Czułam się bezpieczna i otoczona opieką. W porze obiadu zawsze czekało jedzenie, w szkolnej ławce siedziałam z najlepszą koleżanką, a Jet przynosił patyk, który rzucałam mu w Chase. Co rano ciocia Peggy robiła pobudkę, a co wieczór sprawdzała, czy porządnie się umyłam, otulała kołdrą i dawała buziaka na dobranoc. Jeśli się przewróciłam, podnosiła mnie; jeśli zdarłam kolano, przemywała je i naklejała plaster. Była taka dobra, że żywiłam szczere przekonanie, że musi być moją matką, bo w książkach, które czytałyśmy, mamy zawsze są dobre dla swoich dzieci. Kiedy pewnego dnia jej to powiedziałam, roześmiała się i odparła:
– Nie, Sam, jestem twoją ciocią. Jestem ciocią wszystkich dzieci, które tu mieszkają.
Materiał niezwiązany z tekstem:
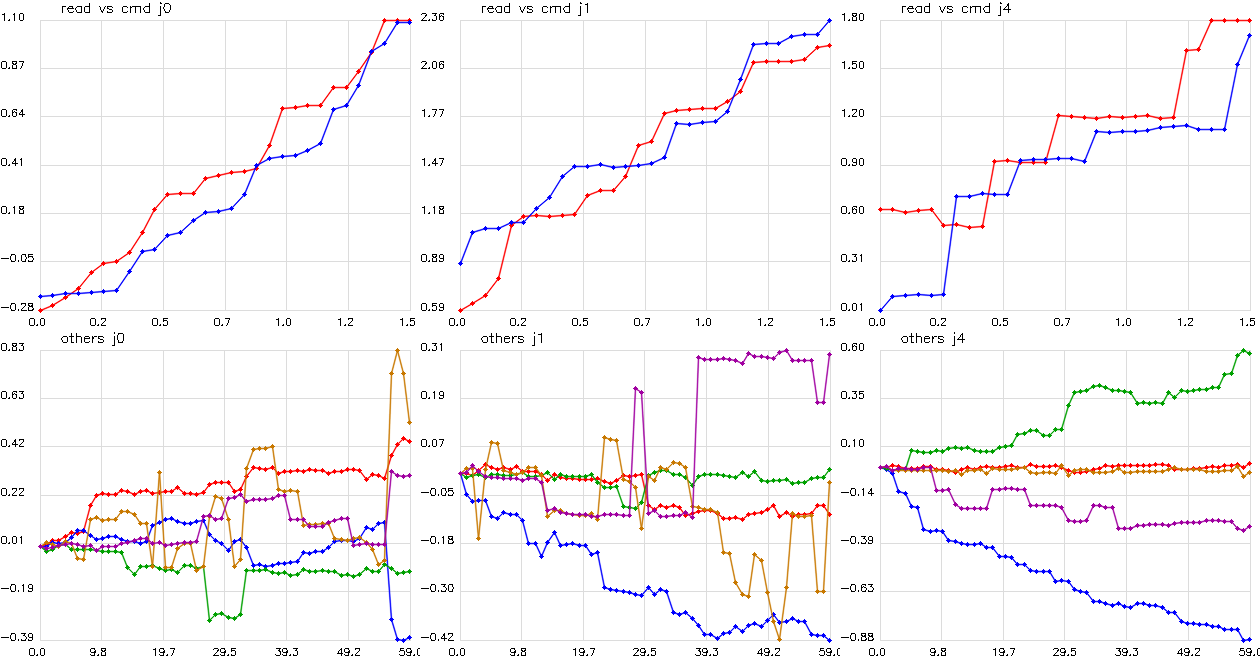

Pewnego dnia bawiłam się z Amandą w berka – uciekałam przed nią najszybciej, jak potrafiłam. Przewróciłam się i otarłam skórę na kolanie. Bardzo bolało, więc zaczęłam płakać. Pokuśtykałam do cioci Peggy.
– Dzielne dziewczynki tak nie płaczą, cichutko, przestań. Podmuchaj na kolano i od razu przestanie boleć.
Nie chciałam przestać płakać, ale zrobiłam, jak kazała.
– Dzielna dziewczynka. Widzisz? Już nie boli.
Rozpromieniłam się. Lubiłam być dzielna.